She stormed out and made her way toward the crowds where I stand rooted. 'I need to talk.'  She voiced out and I was literally dragged by her out of the crowd as she gave me a perplexed look. She looked tipsy and way too drunk. She held my hand by gripping on my wrist and took me in a quiet place. I knew it was supposed to end on a fight note but I liked the idea of being close to her at least for these few moments. We stood still as I watch her looked at me with an intensified look. Her glance look intense, dark and this was just not good.

She took a clumsy step closer to me as she pinned me against the wall. I looked on at her. She possessively set her hands over my waist. 'What the fuck you were doing with that guy?' She uttered out of bitterness. 'You are too drunk. You won't get it.' I said calmly as I continue to borrow from the warmth and touch of hers. Even if its short lasting, i still felt loved within her embrace. 'I caught both of you red handed.' She stammered as she made her argument point clearer. 'It's not what you saw , I was not having sex with him.' I whispered slowly as I felt exhausted with everything. I want to be loved by her and not an argument. 'It's just being one day since we broke up and you are being like this!' Her calmness start to fade away only to be replaced by anger. She gripped tightly over my wrist as I let out a small whine. 'What happened? It hurts?' She asked in a husky tone to which I nodded my head. 'How does it feel when he touched you then?' She said sarcastically as her fingers traced my neck. I felt disgusted. I tried pushed her away but she had me pinned beneath her well against the wall. I struggled out of her hold.

She placed her mouth harshly against mine as she tried to forcefully kissed me , her tongue explored the inside of my mouth while her hands were roaming over my back struggling with my dress. It was wild.  I let out painful sighs to which she pulled away to stare at me. 'You are not enjoying it? That's why you are fucking around with that guy.' She made an statement as she gripped over my wrists pinning them over the wall. I could just looked at her. She trusted me less that was the pain that overtake any physical pain. 'I own you. You should have remember that. I want to fuck you! Hurt you...that's what you deserved. ' She said as she roughly kissed my neck , biting over my flesh. My dress was pulled down slightly. She touched my breasts as she repeatedly squeezed them painfully. 'How many times he did this and you moan out of pleasure of course you will cry with my actions. I am not him of course.' She laughed sarcastically. The next moment I felt her lips , his tongue over my nipple and breasts and unwillingly I let out painful whimpers. I squeezed my eyes shut while biting my lips to suppress everything.  Even hurt by her felt loved. Even if it hurt , it felt right. Why the hell is it so! 

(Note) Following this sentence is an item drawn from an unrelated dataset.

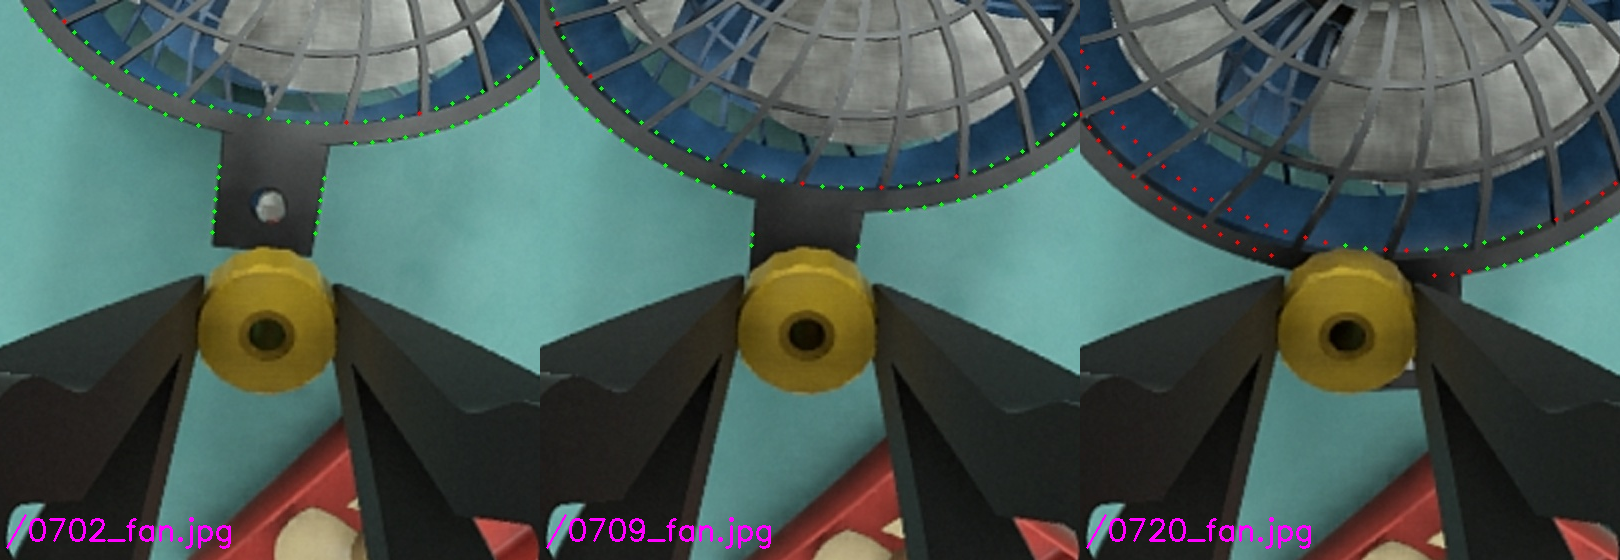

After a while, she got weak because of the alcohol effect, I felt her grip loosened up. I moved away from her, holding her chin with my fingers. I tried made her looked at me as I noticed tears felt from her eyes. I wiped away her tears as I held her close to me. She didn't struggled until , realization fell on her yet again as she jerked me away. 'Why the hell don't you accept it. You cheated on me! You were sleeping with that guy!' She announced as I felt myself getting used to the tone and words of her and I nodded my head positively out of exhaustion. I wanted to be alone. I quietly made my way out of the room as she followed me. 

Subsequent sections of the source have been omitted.